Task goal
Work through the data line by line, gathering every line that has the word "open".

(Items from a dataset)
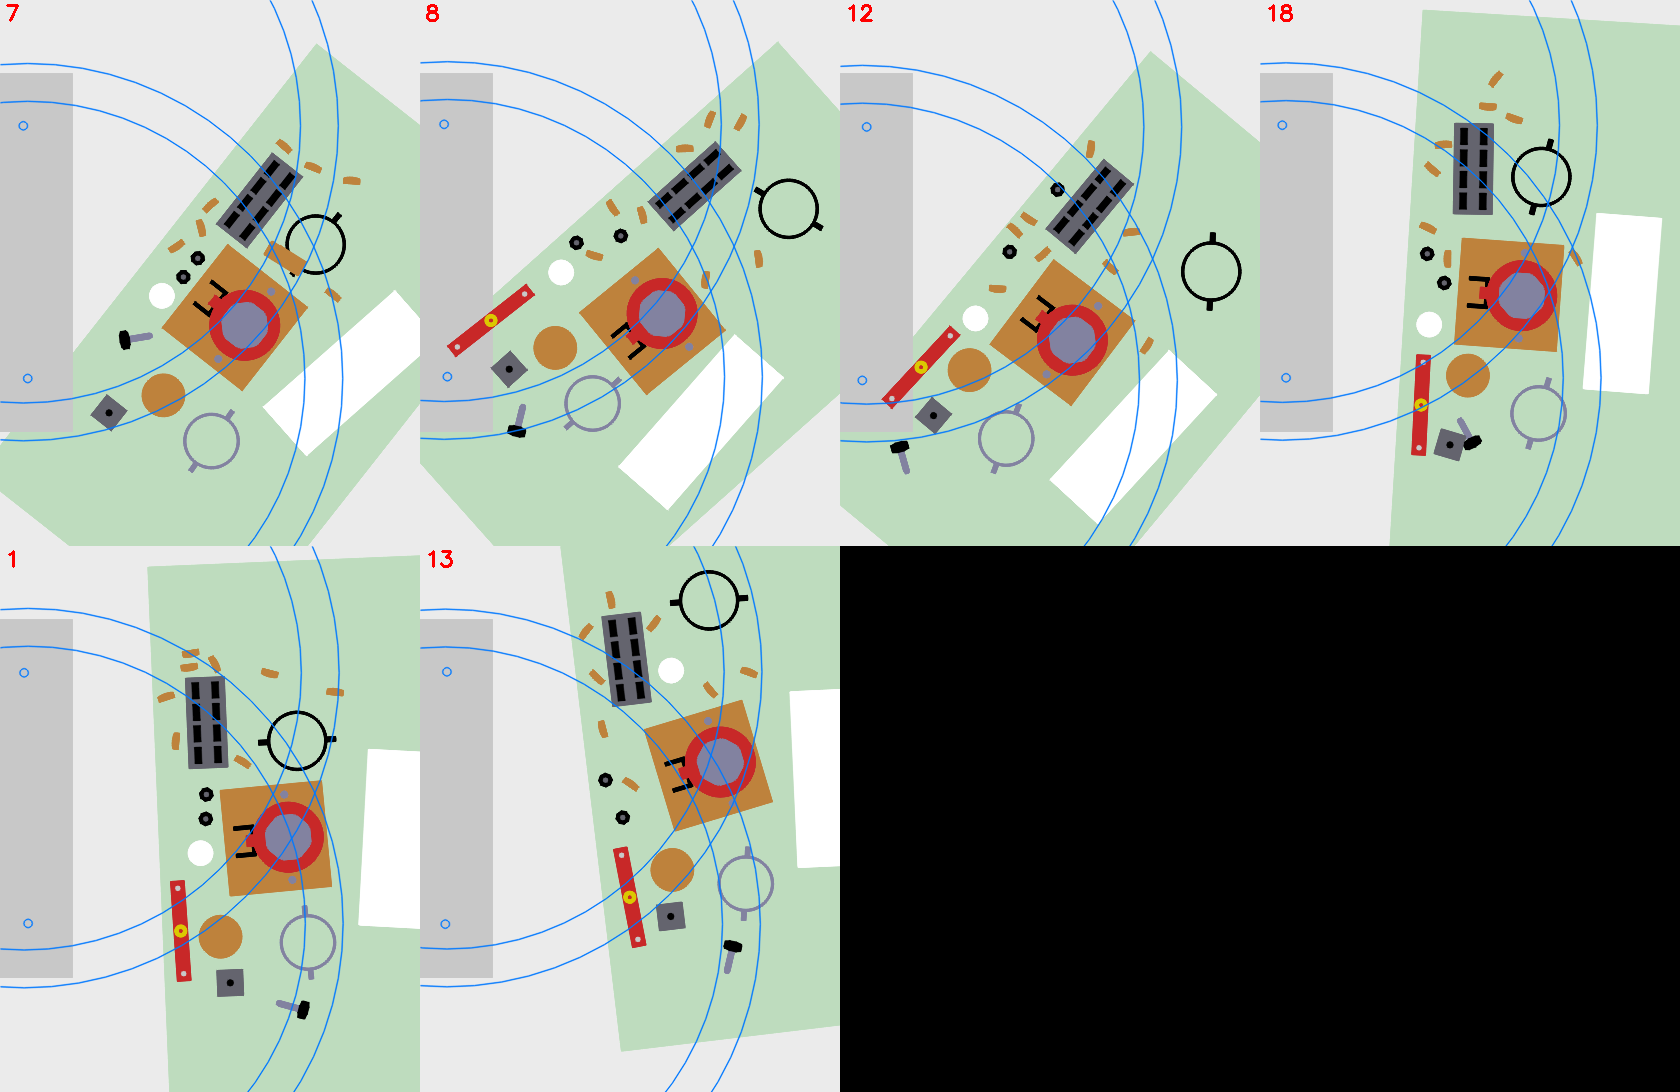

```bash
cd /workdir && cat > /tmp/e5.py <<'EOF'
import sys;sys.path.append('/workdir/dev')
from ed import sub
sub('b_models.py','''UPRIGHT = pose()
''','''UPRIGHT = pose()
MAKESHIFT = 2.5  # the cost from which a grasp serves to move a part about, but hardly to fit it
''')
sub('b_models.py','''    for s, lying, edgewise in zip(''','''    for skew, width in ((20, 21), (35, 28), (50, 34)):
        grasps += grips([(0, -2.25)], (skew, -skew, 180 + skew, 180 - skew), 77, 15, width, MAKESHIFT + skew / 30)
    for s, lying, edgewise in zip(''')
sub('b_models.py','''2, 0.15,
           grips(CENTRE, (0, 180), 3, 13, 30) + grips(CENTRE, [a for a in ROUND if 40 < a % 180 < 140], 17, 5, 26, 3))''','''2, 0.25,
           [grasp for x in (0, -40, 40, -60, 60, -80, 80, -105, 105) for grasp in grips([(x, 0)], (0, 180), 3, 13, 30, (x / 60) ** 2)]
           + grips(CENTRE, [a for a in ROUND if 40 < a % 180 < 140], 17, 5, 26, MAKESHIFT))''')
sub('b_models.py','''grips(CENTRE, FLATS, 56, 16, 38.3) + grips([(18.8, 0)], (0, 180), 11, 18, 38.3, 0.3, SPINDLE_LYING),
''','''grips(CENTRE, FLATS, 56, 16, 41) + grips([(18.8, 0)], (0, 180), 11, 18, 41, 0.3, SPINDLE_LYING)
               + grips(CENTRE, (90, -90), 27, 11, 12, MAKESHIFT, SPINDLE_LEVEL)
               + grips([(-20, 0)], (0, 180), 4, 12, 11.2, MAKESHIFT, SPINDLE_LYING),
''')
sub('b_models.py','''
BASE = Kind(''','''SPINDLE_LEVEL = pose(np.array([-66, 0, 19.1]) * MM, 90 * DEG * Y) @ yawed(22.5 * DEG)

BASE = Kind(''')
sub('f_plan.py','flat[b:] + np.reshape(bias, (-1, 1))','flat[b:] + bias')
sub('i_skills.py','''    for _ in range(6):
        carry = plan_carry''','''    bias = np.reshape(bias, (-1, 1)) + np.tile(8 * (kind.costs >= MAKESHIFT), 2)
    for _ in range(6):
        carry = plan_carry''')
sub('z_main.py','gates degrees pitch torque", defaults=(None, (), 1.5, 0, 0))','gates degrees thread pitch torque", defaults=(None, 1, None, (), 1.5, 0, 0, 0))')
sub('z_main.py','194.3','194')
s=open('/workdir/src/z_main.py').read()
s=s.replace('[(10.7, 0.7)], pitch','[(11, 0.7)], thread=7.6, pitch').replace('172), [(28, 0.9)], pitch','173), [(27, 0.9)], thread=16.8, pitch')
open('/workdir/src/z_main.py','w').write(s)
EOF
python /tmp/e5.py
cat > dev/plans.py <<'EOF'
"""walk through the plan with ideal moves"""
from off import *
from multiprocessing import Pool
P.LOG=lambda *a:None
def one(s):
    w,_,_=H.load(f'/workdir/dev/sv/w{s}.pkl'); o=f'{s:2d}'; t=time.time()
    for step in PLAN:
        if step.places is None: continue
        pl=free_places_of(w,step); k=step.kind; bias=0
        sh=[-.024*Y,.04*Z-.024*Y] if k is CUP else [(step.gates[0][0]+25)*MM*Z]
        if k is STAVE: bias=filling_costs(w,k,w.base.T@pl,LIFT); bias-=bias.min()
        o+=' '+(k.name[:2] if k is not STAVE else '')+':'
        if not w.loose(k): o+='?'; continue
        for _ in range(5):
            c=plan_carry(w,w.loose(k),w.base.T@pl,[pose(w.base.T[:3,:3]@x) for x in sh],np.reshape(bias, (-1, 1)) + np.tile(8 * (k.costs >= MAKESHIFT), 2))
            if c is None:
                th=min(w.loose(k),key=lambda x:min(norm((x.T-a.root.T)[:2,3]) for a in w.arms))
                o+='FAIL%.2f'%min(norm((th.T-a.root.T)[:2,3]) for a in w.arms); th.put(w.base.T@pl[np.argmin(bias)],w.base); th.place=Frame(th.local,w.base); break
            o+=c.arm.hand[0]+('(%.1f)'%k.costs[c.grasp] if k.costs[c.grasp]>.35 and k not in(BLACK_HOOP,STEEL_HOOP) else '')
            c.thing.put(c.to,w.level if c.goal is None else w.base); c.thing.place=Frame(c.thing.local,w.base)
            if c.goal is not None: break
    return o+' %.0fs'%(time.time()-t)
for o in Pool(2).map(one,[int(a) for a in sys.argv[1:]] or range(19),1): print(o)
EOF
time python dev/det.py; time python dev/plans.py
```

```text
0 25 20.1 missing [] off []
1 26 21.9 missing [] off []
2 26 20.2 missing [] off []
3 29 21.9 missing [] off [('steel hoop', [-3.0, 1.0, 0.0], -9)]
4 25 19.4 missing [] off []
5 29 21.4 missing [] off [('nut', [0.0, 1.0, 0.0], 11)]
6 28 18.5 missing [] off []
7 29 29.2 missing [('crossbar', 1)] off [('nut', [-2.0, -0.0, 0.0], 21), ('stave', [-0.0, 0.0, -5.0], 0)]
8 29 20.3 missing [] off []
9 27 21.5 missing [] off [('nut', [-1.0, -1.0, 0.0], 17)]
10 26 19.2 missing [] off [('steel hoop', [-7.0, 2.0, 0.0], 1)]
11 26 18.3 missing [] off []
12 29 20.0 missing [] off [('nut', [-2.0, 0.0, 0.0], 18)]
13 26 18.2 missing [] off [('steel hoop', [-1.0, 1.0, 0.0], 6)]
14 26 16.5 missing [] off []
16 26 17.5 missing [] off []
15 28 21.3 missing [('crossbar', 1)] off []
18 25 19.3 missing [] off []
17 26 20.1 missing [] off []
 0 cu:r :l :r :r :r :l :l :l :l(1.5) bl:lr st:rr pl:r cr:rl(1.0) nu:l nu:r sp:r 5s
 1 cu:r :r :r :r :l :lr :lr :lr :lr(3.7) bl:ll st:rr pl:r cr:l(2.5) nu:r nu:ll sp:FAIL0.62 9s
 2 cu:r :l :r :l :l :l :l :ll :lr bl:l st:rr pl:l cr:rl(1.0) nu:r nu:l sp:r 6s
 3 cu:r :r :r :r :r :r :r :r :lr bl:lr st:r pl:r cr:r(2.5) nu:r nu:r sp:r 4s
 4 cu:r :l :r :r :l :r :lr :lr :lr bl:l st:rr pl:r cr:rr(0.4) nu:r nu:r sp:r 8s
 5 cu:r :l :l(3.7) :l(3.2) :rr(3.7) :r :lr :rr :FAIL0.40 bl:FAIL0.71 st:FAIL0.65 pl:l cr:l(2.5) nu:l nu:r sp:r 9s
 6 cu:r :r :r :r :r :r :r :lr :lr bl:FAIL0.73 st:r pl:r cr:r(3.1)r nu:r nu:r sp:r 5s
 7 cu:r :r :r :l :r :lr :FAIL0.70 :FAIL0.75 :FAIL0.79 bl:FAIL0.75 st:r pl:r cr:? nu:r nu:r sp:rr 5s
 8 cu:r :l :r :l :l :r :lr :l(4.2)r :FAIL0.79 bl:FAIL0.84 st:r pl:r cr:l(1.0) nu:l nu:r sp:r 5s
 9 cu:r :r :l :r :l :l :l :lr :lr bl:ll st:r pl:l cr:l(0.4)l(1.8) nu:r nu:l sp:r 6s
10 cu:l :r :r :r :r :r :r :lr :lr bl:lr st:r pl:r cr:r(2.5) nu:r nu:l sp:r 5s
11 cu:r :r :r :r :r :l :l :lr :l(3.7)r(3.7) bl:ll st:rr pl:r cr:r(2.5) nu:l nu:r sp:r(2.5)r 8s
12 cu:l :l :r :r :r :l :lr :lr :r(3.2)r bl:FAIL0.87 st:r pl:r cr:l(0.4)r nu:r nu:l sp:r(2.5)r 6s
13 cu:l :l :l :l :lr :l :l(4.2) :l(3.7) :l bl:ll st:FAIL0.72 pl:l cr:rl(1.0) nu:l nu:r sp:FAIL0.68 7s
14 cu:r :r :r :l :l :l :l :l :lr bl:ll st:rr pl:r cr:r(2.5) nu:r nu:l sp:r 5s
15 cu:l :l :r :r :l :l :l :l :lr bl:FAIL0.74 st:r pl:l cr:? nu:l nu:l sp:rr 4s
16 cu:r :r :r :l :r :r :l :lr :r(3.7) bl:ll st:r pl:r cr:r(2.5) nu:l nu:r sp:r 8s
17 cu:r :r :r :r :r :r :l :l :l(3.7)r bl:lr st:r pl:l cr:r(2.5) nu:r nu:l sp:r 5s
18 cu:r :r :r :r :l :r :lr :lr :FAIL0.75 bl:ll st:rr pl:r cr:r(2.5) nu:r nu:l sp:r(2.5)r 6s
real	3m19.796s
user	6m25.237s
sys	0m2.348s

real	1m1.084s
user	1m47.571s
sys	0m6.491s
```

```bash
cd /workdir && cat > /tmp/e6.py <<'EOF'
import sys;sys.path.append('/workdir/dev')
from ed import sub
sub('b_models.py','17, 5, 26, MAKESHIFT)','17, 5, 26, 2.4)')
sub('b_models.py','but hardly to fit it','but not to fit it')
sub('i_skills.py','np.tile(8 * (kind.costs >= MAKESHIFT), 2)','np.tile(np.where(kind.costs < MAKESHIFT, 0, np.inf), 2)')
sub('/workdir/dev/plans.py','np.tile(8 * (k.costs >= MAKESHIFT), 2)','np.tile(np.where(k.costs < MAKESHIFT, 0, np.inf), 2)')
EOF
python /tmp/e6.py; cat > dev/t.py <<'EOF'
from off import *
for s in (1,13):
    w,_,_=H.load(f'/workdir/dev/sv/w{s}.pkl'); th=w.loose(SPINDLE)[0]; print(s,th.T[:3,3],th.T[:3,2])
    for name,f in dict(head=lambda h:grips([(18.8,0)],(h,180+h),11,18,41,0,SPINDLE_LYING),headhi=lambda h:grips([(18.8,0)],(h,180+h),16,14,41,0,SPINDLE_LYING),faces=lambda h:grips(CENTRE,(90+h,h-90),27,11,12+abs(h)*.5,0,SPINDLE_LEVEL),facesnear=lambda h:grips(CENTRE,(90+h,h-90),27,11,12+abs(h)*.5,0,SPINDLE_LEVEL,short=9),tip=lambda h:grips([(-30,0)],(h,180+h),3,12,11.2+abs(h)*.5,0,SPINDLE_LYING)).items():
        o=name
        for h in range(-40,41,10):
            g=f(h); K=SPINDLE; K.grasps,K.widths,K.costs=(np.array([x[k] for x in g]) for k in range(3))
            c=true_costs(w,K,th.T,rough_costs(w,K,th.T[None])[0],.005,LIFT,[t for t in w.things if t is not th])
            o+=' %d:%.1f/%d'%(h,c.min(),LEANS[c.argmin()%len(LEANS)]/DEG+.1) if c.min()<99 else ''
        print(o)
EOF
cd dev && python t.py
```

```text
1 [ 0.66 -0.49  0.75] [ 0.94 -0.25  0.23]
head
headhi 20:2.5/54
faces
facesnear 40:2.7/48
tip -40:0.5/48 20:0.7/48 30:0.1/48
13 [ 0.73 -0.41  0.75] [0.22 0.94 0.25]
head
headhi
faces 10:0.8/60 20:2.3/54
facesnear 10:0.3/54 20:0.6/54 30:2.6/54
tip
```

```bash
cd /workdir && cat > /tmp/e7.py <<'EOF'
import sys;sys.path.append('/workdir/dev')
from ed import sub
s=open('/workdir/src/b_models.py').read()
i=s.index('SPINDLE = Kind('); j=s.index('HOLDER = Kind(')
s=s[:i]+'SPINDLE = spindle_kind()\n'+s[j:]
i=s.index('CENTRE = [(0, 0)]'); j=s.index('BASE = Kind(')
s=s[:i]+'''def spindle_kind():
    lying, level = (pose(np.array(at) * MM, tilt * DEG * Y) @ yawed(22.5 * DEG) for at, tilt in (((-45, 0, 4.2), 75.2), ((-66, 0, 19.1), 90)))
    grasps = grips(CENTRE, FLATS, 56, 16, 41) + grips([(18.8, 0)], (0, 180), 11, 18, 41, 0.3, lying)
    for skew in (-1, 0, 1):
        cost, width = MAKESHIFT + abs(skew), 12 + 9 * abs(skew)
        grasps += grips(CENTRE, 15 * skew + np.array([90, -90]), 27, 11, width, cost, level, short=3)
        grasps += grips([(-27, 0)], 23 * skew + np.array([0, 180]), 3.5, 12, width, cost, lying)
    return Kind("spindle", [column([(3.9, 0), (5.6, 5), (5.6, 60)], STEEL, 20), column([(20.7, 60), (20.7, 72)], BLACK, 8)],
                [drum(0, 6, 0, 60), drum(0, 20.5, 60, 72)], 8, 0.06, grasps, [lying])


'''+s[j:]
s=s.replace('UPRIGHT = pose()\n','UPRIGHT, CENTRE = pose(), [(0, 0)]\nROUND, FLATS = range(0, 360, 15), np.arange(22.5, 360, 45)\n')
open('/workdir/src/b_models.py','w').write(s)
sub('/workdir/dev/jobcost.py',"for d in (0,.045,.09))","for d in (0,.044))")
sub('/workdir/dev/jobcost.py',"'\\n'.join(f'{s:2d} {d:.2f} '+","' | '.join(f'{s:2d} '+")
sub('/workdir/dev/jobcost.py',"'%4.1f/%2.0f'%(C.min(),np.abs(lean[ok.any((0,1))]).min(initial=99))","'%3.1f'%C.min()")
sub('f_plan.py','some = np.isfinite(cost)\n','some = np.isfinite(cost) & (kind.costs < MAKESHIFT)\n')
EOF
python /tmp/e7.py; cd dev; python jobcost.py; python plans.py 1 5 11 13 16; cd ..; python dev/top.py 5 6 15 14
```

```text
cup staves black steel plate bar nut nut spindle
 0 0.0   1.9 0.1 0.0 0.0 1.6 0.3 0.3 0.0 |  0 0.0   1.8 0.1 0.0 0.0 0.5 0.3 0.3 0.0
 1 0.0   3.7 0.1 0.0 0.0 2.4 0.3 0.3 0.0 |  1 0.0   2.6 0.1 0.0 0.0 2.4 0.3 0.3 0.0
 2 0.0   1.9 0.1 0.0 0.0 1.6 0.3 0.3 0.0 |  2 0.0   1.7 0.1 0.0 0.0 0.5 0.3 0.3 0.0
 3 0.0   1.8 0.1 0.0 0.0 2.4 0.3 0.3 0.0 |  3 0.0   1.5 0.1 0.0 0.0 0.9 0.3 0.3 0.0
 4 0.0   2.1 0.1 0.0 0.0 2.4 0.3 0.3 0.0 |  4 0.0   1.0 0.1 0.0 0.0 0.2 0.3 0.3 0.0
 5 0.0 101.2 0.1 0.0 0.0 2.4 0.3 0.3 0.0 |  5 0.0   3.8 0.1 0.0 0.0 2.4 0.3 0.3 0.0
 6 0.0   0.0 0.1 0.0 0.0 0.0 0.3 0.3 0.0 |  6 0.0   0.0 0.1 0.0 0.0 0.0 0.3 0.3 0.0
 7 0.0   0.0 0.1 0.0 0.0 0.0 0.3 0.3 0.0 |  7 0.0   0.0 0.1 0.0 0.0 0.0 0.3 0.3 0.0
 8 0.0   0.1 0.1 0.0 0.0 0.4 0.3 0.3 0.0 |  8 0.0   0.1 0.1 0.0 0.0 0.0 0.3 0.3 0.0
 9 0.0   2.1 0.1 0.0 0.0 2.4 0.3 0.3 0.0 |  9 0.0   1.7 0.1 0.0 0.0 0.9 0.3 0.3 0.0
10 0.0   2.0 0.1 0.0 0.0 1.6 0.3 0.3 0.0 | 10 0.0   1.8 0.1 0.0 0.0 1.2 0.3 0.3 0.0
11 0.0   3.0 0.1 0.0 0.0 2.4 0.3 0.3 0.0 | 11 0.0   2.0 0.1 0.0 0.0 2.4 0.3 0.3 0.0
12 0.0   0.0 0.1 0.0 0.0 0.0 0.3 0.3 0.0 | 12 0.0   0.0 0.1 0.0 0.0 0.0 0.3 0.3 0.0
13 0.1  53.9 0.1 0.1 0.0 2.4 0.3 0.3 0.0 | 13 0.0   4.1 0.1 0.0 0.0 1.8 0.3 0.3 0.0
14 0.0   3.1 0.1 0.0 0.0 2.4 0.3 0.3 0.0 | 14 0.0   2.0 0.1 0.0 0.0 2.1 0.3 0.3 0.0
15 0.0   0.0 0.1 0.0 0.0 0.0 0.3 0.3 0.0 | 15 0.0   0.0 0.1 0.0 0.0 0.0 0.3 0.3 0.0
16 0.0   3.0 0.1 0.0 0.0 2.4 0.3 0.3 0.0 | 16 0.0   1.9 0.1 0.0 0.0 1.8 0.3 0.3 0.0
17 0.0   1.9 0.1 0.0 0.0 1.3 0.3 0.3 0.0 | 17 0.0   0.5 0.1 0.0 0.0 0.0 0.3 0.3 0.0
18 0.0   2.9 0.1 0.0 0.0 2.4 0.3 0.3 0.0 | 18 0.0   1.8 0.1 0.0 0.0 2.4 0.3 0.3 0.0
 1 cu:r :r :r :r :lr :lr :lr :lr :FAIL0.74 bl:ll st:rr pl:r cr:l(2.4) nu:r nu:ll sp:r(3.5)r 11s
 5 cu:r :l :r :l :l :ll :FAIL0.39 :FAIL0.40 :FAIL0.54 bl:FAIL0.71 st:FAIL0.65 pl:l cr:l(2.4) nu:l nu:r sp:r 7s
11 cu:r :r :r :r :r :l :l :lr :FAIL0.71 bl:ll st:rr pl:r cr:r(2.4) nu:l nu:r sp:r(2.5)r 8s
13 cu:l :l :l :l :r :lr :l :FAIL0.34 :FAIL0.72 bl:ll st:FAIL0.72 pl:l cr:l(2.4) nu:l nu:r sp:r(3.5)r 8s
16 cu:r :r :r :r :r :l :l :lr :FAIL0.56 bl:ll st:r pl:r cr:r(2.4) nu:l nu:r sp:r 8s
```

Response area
s=open('/workdir/src/z_main.py').read()
open('/workdir/src/z_main.py','w').write(s)
s=open('/workdir/src/b_models.py').read()
open('/workdir/src/b_models.py','w').write(s)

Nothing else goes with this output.